Learn about current February and March  seasonal tips for gardening zones in the U.S.

New England/Maritime Canada Gardening

Winter for the Northern gardener is a time to read the catalogs and plan next spring's garden. Fruit trees can be pruned from January at least until March. If you are going to graft, cut scion wood now and wrap it in four or five layers of plastic to store in the refrigerator. (The plastic protects the wood from any ethylene gases emitted by fruit in your refrigerator) Start early seedlings of leeks, onions and celery; even peppers can be started in late February. Wait until March for most other veggies. Check the root cellar and pantry for spoilage in onions, apples and squash. If there is a small problem, make soup.

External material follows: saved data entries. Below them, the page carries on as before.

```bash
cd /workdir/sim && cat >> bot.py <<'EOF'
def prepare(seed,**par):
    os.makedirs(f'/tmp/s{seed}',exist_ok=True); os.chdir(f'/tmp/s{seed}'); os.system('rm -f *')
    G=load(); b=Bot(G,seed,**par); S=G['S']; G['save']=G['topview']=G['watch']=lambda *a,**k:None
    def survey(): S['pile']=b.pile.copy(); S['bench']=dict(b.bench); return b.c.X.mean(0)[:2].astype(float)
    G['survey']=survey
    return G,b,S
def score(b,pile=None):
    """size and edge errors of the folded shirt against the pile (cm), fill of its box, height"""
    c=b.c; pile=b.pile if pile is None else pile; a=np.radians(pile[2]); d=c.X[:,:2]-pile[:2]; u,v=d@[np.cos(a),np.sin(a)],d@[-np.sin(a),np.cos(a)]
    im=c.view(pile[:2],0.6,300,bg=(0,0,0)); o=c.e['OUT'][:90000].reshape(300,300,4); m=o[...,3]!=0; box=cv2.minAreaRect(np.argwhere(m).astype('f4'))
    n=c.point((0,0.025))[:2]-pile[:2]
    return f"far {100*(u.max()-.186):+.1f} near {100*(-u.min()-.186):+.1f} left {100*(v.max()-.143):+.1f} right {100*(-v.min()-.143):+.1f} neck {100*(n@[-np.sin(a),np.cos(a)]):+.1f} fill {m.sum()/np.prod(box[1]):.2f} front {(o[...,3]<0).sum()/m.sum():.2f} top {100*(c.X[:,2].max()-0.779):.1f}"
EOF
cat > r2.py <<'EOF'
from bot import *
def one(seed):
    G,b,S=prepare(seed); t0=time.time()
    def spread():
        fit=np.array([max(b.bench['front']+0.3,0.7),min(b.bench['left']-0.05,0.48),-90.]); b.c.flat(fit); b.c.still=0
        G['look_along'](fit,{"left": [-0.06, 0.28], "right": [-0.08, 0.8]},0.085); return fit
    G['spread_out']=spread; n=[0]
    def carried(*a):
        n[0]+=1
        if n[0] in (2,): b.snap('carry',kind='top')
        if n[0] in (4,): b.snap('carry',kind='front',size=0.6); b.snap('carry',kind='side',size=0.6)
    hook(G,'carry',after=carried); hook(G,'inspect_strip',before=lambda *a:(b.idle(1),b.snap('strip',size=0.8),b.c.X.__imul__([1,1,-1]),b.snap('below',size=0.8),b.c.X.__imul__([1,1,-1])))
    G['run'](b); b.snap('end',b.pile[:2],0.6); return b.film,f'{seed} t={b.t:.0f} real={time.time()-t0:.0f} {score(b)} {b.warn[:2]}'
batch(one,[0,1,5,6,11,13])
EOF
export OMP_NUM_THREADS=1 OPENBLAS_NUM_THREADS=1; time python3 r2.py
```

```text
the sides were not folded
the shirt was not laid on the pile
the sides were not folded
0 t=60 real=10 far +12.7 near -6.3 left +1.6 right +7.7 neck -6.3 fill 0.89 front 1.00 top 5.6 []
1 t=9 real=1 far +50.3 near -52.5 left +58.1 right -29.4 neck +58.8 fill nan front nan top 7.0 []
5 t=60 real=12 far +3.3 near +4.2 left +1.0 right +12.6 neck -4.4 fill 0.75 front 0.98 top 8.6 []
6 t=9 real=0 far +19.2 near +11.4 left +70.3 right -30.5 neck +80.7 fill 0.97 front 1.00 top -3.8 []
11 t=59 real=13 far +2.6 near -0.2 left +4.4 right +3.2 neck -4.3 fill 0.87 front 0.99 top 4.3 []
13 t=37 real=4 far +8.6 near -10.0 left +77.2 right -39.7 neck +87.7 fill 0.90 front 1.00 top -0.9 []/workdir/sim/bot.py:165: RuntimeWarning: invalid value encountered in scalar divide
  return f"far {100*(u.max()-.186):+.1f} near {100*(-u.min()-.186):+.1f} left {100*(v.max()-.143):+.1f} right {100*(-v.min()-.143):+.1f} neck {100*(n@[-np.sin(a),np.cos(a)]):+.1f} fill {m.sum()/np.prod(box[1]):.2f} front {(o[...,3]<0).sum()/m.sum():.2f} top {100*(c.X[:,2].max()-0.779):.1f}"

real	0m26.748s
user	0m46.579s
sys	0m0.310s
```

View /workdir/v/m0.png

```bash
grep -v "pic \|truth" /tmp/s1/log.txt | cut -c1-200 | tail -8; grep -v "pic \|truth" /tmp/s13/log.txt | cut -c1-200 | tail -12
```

If the problem is worse, consider freezing food before it all rots.

Mid-Atlantic Gardening

Improve your germination rates by starting seeds in an incubator. You can create a toasty, well-ventilated spot using an old refrigerator, a shielded lightbulb and a small fan powered through a thermostat set at 86 degrees. Use the incubator to presprout radish, spinach, pea, carrot and beet seeds on moist paper towels — then plant them outside under row cover as soon as they send out their first little roots. Start seed for transplants of bulb onions, eggplant, broccoli, cabbage, cauliflower, lettuce, and some early tomatoes and peppers. Plant cool-weather greens in a cold frame for a jump on the season. Try some globe arti chokes in a cold frame, too — if exposed to temperatures between 35 degrees and 42 degrees while they are young, they often produce the same year. Plant potatoes around St. Patrick's Day for high, early yields.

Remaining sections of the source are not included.